Pls.' Reply at 23. Before considering whether Plaintiffs have met the requirements of Rule 23, the Court notes that Plaintiffs originally proposed a class period running from "April 22, 2004, through the present and continuing until the effects of Defendants' anticompetitive conduct have ceased." Am. Compl. ¶ 61.*fn6 As a result, in their Opposition, Defendants argued that Plaintiffs' proposed class period rendered the class insufficiently ascertainable. See Defs.' Opp'n at 41-43. While Federal Rule of Civil Procedure 23 does not contain a requirement that a class be "ascertainable" or "clearly defined," such a requirement has been "routinely require[d]" in order to "help the trial court manage the class." Pigford v.

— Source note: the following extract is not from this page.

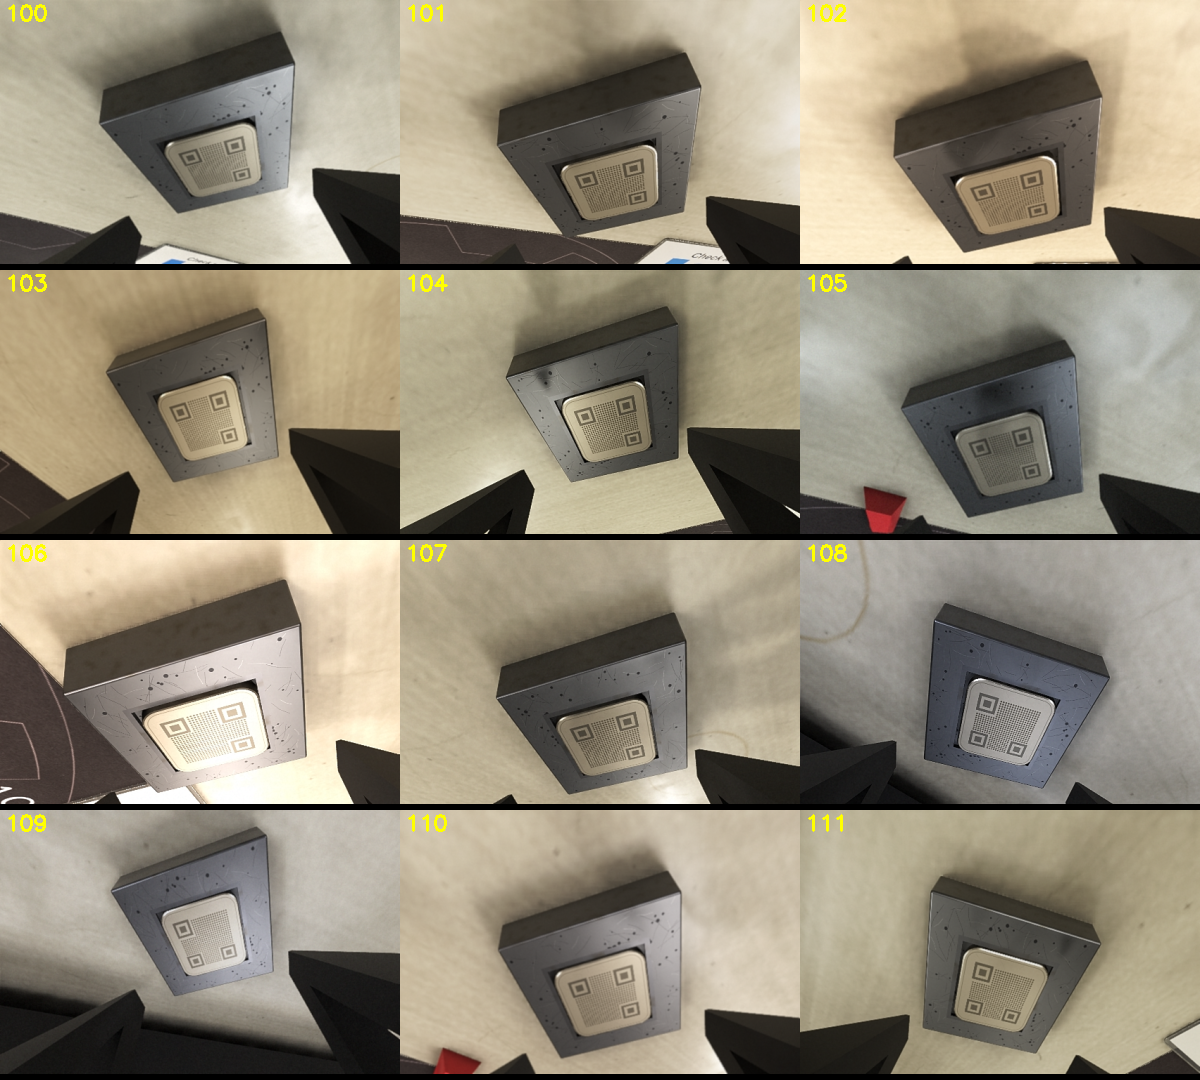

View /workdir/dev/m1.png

Glickman, 182 F.R.D. 341, 346 (D.D.C. 1998). The Court agrees that Plaintiffs' original proposed class period lacked sufficient definition because the Court would have been required to engage in a detailed factual inquiry in order to identify the proposed class members, but finds that Defendants' concern is obviated by Plaintiffs' revised proposed class period.